Public sector pay is down 19% in real terms since 2010, and we have hundreds of thousands of unfilled vacancies. Decades without industrial planning have left a public investment gap of £500 billion
below the OECD average since 2000.
Net zero cannot be delivered without more money and we cannot ask workers to pay for it with their jobs.

Conference recognises that a new economic settlement is needed to rebuild our country in the interest of working people. A Labour government cannot be held back by an economic dogma that restricts real investment and asks working people and pensioners to bear the brunt of cuts while wealth accumulates at the top of society.
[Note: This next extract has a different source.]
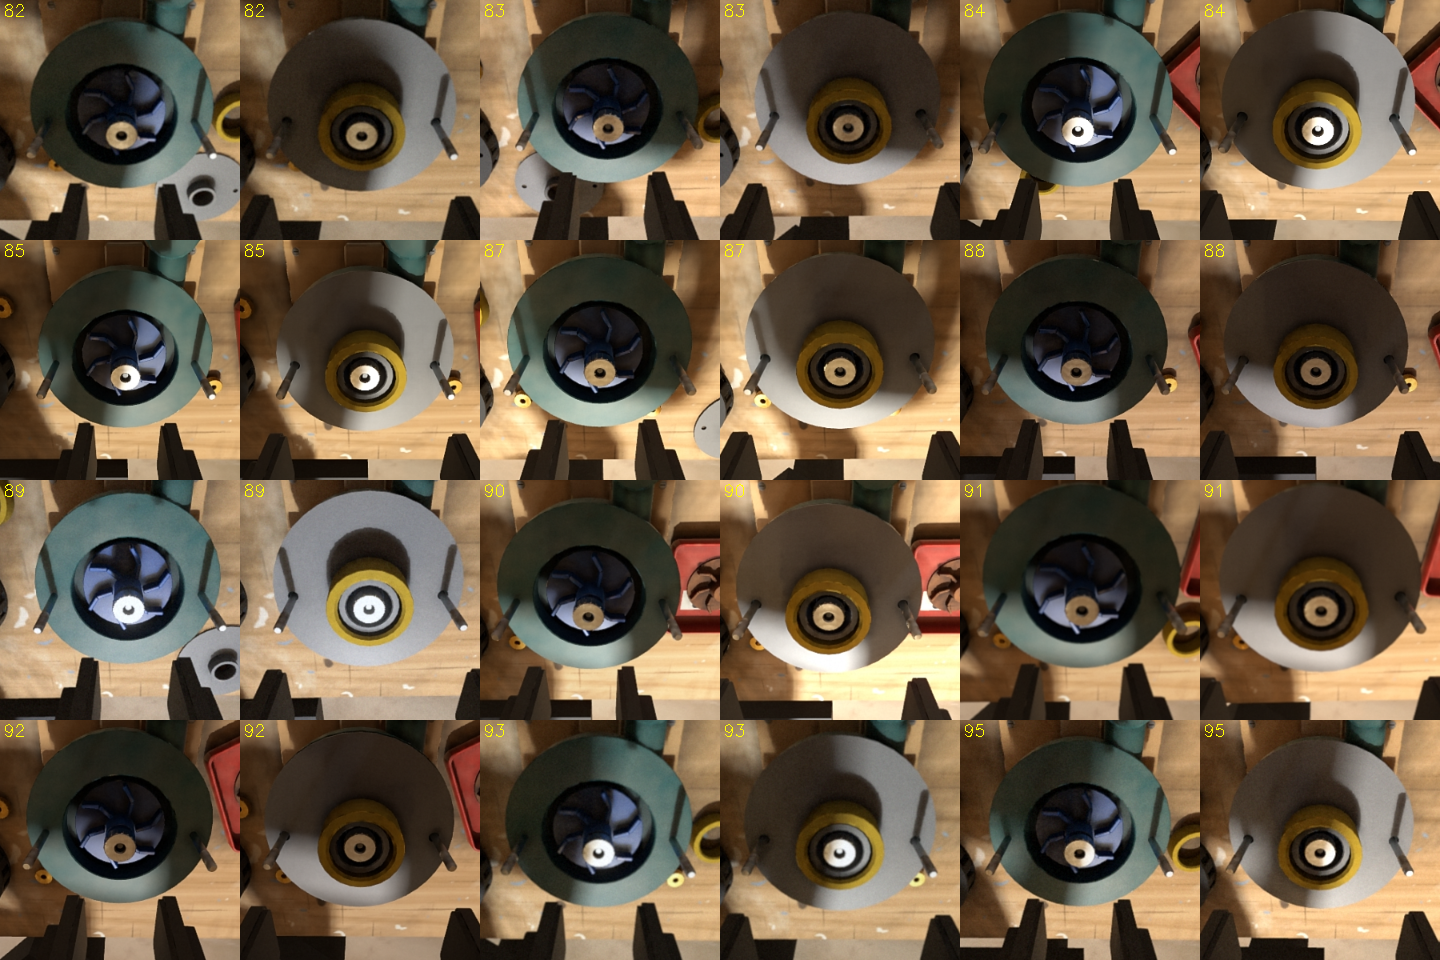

Conference resolves that Labour will address this in the October budget and will
commit to:

  1. Reverse the introduction of means-testing for the Winter Fuel Allowance
  2. Ending fiscal rules which prevent borrowing to invest
  3. Commit to public services and infrastructure, ensuring any public expenditure
    gaps, at a minimum, are restored through taxing wealth and that there are no
    further cuts to welfare provision for working people and pensioners.
  4. Introducing a wealth tax on the top 1%, an excess profits tax, equalise capital
    gains tax with income tax and apply national insurance to investment income
  5. Delivering the investment necessary for a workers’ transition to Net Zero
    Mover: Unite
    Seconder: Communication Workers Union

The motion below was the health motion passed by conference. We were unable to insert a section on PAs but even if we had been able to do so the motion is inadequate in many ways. Its misrepresentation of the principles of the NHS is striking. It is not a mere broker – commissioner.

Health Mission
Conference notes that:  
New official data, as of August 2024, shows 7.6 million on an NHS waiting list, with over 300,000 patients waiting longer than 52 weeks.
This Labour Government inherits an NHS that is broken, after 14 years of Conservative mismanagement in England and 17 years of SNP mismanagement in Scotland.
Conference welcomes:  
The commitments set out in the Mental Health Bill and Tobacco and Vapes Bill to reduce pressure on our NHS and improve public health. A full and frank assessment of the state of the NHS that Labour inherits, noting that diagnosing the scale of the problem is essential in treating it.
Conference calls on the Labour Party to:  
Tackle the crisis in the NHS waiting list through delivering on the manifesto pledge to deliver 40,000 NHS appointments every week, during evenings and weekends.
Invest in the technology and equipment needed to build an NHS fit for the future through doubling the number of CT and MRI scanners, allowing the NHS to catch cancer and other conditions earlier.  

Recruit and train the NHS staff needed, including the manifesto commitment to recruit 8,500 additional mental health staff.
Steadfastly protect the founding principles of the NHS, a comprehensive, free at the point of use service with access based on clinical need, not the individual’s ability to pay.